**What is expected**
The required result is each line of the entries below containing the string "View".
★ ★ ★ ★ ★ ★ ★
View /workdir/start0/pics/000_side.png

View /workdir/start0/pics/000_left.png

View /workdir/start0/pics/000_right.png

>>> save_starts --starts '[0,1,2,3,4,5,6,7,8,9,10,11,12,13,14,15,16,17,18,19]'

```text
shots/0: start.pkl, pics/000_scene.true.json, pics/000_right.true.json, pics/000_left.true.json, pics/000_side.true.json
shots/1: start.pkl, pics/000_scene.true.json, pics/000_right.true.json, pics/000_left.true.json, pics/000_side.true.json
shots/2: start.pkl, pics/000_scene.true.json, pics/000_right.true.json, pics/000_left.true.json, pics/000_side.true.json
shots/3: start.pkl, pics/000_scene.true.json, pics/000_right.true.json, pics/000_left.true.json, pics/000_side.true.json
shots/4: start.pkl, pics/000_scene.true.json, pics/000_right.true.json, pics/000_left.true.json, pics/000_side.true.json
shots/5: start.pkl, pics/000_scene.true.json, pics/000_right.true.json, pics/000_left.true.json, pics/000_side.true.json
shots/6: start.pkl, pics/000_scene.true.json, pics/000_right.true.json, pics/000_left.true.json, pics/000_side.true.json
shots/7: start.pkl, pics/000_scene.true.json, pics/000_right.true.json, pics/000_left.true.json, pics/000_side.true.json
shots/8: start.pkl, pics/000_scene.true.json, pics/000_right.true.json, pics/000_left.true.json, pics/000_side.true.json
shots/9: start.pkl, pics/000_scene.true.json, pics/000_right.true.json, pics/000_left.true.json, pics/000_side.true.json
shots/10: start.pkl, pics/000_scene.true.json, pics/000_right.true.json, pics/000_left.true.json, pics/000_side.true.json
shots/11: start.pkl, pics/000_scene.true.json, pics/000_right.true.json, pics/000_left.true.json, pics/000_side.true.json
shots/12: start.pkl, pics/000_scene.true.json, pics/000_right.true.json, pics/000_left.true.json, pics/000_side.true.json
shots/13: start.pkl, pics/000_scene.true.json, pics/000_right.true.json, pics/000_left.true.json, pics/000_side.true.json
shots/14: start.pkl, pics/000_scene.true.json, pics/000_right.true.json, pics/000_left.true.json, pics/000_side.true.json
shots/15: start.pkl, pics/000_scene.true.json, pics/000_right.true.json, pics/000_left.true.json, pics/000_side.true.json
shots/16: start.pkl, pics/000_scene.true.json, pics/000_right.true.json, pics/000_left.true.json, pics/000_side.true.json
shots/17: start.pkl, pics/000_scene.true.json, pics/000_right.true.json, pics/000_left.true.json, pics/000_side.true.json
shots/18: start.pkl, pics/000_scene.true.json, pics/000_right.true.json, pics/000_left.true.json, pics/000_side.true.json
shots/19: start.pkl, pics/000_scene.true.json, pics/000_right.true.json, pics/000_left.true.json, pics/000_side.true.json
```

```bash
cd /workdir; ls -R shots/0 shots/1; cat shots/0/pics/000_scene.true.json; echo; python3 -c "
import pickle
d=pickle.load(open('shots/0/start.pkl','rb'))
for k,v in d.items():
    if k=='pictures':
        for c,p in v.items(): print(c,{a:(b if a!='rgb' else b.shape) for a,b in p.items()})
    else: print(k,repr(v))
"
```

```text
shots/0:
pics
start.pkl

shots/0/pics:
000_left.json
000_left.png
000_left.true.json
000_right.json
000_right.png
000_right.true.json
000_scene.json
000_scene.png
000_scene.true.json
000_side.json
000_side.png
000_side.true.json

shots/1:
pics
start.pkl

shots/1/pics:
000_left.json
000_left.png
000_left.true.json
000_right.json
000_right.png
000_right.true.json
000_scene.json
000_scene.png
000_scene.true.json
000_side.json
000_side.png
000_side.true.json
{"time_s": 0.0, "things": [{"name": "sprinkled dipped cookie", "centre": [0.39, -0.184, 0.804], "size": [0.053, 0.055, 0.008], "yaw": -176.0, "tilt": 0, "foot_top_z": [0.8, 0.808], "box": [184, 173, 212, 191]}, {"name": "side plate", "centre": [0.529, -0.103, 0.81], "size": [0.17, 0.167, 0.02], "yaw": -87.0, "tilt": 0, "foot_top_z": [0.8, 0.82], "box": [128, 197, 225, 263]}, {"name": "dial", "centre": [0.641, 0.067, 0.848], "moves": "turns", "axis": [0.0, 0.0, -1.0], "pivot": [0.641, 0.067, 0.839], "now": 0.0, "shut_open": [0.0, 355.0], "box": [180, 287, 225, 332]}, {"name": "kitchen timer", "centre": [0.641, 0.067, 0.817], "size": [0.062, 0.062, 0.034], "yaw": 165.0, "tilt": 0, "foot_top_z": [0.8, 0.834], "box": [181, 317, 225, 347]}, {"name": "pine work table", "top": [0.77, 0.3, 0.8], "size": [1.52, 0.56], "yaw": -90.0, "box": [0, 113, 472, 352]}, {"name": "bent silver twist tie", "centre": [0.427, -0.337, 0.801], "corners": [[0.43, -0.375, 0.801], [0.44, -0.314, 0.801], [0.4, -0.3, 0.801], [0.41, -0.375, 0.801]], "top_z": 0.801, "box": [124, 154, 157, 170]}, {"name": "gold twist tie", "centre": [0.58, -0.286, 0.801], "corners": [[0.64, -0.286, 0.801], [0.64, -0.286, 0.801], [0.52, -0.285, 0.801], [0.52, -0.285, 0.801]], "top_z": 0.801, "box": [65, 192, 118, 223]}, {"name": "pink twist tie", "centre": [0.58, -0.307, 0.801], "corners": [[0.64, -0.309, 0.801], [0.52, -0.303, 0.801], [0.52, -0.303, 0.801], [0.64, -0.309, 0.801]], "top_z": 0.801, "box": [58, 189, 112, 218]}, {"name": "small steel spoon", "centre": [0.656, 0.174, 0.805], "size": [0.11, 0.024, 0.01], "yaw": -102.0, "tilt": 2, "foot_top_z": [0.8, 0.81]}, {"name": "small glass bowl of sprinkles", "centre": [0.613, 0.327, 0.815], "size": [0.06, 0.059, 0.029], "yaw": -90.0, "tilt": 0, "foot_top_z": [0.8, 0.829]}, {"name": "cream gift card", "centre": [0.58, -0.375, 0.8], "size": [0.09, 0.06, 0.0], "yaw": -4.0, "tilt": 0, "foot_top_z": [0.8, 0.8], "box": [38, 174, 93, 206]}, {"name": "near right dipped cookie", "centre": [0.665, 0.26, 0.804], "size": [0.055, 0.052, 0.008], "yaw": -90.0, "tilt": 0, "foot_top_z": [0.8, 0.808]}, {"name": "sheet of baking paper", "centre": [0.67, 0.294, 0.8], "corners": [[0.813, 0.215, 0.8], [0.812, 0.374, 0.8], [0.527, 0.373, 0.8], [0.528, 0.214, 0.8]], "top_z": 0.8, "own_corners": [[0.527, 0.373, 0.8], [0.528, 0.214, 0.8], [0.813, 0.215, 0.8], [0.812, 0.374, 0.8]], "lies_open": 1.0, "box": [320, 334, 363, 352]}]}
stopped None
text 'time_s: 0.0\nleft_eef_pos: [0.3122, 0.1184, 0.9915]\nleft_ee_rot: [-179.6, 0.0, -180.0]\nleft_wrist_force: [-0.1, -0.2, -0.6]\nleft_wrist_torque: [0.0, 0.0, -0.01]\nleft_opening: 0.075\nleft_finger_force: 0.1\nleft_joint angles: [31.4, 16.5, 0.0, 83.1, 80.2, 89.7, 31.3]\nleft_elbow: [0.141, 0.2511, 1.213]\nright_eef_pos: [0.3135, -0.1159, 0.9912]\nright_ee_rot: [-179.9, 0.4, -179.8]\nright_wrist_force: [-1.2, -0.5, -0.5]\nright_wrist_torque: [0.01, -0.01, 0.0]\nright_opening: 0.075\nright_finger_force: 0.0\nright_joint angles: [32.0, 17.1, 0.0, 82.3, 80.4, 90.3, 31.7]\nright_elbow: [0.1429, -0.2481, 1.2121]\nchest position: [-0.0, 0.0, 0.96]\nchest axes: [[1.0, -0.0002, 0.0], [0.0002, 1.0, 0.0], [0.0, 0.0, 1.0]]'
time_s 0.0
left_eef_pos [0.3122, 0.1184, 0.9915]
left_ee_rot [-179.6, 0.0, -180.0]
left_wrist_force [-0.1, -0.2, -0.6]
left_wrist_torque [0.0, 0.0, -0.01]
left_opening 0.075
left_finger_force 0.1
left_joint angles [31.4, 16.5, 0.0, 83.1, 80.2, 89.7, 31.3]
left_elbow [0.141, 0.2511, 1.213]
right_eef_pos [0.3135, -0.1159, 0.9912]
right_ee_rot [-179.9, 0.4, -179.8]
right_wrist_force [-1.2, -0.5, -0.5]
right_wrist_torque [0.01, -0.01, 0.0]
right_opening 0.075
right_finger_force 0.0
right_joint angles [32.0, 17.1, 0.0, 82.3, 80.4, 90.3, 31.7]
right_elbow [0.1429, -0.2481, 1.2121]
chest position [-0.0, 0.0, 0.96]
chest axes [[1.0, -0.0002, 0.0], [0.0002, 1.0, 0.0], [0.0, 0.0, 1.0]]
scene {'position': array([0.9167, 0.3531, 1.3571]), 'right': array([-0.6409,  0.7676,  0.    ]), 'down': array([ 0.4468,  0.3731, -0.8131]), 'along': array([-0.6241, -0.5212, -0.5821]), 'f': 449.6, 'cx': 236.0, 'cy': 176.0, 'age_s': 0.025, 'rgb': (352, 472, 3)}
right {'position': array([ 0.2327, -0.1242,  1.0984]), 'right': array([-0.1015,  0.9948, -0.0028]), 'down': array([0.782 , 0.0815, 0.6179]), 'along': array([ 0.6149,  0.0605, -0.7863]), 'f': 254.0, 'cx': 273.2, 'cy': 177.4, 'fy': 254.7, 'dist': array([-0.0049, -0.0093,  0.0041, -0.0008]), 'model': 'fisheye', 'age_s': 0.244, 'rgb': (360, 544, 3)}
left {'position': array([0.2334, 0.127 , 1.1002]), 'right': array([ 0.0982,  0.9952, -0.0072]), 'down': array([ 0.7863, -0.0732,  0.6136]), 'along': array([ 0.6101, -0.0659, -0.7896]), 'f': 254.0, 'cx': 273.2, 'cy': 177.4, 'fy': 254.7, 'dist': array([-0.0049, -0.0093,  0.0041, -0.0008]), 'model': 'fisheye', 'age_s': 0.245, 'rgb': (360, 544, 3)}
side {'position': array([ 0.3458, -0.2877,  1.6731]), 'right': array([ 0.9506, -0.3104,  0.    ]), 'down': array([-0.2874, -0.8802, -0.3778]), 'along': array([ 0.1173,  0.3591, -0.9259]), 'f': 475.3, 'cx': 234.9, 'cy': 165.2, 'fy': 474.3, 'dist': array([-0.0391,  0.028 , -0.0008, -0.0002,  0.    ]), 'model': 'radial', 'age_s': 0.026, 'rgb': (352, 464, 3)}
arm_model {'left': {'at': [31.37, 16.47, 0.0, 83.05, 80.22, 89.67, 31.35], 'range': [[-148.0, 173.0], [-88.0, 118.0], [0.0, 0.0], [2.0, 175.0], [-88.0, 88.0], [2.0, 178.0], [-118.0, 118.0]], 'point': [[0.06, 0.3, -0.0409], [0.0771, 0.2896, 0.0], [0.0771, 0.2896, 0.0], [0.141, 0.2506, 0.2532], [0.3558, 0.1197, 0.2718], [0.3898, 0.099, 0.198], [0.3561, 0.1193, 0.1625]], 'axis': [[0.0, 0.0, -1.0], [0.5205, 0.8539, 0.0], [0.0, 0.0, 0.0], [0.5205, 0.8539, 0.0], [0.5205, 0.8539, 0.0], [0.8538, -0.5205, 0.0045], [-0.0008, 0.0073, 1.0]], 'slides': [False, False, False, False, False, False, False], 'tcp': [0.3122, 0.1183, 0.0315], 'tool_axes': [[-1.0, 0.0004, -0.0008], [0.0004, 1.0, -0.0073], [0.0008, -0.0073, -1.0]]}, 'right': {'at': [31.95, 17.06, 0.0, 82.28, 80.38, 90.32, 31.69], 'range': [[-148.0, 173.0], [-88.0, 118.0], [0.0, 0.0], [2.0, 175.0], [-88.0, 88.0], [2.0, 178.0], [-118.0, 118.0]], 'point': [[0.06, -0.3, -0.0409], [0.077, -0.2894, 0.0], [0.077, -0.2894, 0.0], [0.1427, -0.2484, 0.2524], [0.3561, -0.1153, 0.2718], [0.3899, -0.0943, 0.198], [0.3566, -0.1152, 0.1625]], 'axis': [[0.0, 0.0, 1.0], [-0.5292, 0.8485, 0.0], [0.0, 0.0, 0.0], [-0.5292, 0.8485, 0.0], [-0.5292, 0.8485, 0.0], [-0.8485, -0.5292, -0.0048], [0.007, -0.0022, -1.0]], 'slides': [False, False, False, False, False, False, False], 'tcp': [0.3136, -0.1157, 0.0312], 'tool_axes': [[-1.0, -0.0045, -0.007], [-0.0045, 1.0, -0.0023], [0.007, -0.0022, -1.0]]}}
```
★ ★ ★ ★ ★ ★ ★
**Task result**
View /workdir/start0/pics/000_side.png
View /workdir/start0/pics/000_left.png
View /workdir/start0/pics/000_right.png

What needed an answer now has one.